O EP Opará na Pista é também um estudo sobre a diáspora e a África contemporânea, com beats que buscam aproximação com o sons dos atabaques sagrados de terreiro, do samba-reggae- repique, samba-duro, todos ritmos de matriz africana. Isso também é ancestral. Não podemos olhar para o continente Africano e a diáspora de maneira purista e estática, fazendo uma polarização entre orgânico e inorgânico, ou ancestral e digital. Tudo se funde. A diáspora foi e é tecnológica, e representa o que é a tecnologia ancestral africana, o que explica a fusão entre ritmos conhecidos como tradicionais e a presença de sons eletrônicos há mais de décadas tanto em no próprio continente, como em outros países que tiveram a sua influência. Há vários estudos que afirmam que a música eletrônica é essencialmente africana e que o estudo dos beats são em torno da grande contribuição de instrumentos percussivos das matrizes africanas. E esse é o grande diferencial dos artistas da música pop/eletrônica africana que têm ganhado o mundo.

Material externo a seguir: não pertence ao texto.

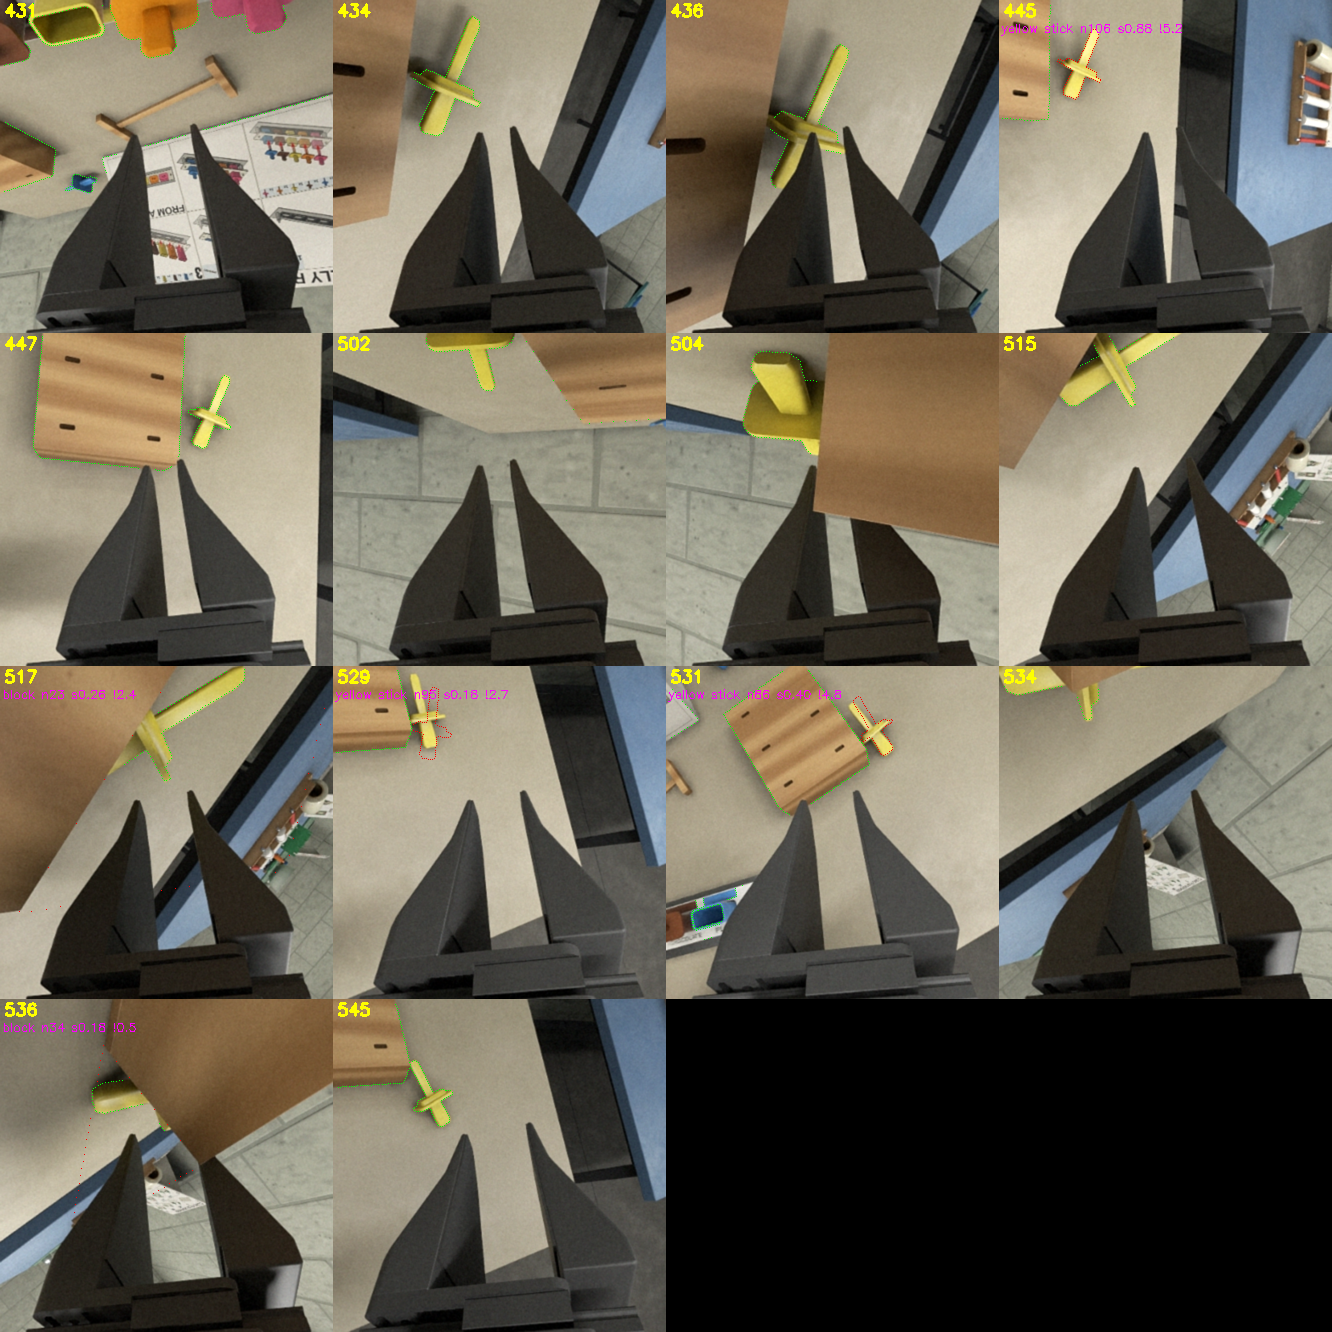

Essa é a grande potência.
Sou uma mulher preta fruto da diáspora que constantemente busca o diálogo com a África ancestral e contemporânea e suas variadas facetas, pois entendo que assim posso contribuir para a quebra de estereótipos e a descolonização do olhar sobre o continente africano e toda sua contribuição musical nos principais gêneros da música, bem como os diversos representantes da música preta mundial. Do pop, passando pelo rock, reggae, dub, samba, funk, hip hop, música eletrônica, tudo é África.